Everet looked up quickly into his mother’s face. “Before your twenty-fifth birthday?”

“Yes.”

“And were you sorry that you did not wait a little longer? You would have been free from the conditions of that will, and could have kept your money.”

“No, Everet, I have never regretted my marriage,” Mrs. Mapleson calmly replied. “I think I have been far happier than I should have been had I remained single.”

“What became of Robert Dale’s money?”

“That has been a mystery to everybody, and one that has remained unsolved to this day. He was known to have given twenty thousand dollars to a blind asylum in Philadelphia several years previous to his death; but what became of the remainder of his fortune, which must have been very large, has been a question that has puzzled all who knew him. I think, however, he must have given away large sums at different times, and it was all distributed before he died, for no papers of any kind and no will were ever found.”

“Was Miss Annie Dale a relative of this eccentric old bachelor?” Everet inquired.

“Yes; she was his niece, his own brother’s child; but he never had anything to do with the family. There was some trouble between himself and his brother during their youth, and he never forgot or forgave the grudge.
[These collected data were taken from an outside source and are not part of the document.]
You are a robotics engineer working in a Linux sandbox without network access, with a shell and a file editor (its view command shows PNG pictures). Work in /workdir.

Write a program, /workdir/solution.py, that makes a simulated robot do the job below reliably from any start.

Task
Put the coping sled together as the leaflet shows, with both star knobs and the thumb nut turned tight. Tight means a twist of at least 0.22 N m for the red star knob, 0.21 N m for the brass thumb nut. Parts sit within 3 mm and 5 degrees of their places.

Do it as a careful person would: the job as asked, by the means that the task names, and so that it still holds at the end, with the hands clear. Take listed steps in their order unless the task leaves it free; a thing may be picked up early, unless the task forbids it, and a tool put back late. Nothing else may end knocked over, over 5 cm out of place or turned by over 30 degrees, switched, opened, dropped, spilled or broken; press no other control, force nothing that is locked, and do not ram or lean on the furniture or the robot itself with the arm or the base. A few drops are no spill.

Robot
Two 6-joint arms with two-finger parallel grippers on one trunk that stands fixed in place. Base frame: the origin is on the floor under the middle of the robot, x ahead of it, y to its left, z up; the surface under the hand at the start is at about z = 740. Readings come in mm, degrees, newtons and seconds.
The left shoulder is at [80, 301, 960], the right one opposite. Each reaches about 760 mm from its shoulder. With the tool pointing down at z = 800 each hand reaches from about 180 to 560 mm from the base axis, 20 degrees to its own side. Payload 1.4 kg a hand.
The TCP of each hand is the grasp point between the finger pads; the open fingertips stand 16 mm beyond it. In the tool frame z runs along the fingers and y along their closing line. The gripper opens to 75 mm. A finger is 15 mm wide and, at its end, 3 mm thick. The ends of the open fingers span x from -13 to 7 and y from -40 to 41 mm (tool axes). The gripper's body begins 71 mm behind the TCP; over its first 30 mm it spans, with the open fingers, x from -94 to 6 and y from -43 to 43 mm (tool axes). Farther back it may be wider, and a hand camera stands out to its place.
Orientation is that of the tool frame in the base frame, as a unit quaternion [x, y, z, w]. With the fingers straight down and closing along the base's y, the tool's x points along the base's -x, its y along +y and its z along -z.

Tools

Even after the girl’s father died, he refused to have anything to do with either mother or daughter, although I have heard that they were at times very needy.”

“Did you ever see the girl?”

“No; my home, as you know, was in Richmond. I was not married, and did not go to Vue de l’Eau until some three years or more after she disappeared.”

“Do you know the name of the family to whom she went as governess?”

“No.”

Mrs. Mapleson seemed to grow somewhat weary of the conversation.

“It is very strange what became of her,” her son murmured, reflectively. “Do you imagine there was any foul play about her disappearance?”

“Oh, no, indeed. She probably met some clever young man who fell in love with her and married her. I do not know much about the matter anyway, only that she was entirely alone in the world, and I do not know as there was anything so very remarkable about her going off and never coming back again. But, mercy! Everet, I do not care to sit here all day and talk about the Dales, even for the sake of making out your handsome orator to belong to them, which is not at all probable. Come, I want to look about a little.”

Mrs. Mapleson arose as she spoke, thus putting an end to their long talk, and her son dutifully attended her wherever she wished to go; but he became more and more convinced that Annie Dale, who had so mysteriously disappeared many years ago, and Geoffrey Dale Huntress were in some way connected with each other.

He knew that there was some Mapleson blood in the Dale veins, although it was a good way back, and he believed that accounted for Geoffrey’s singular resemblance to himself.

“I’ll wager that there is some story of shame at the bottom of Annie Dale’s disappearance,” he thought; “and if I can ferret it out and fasten it upon him, Gladys Huntress will never marry him. I’ll look into this matter as soon as I go home.”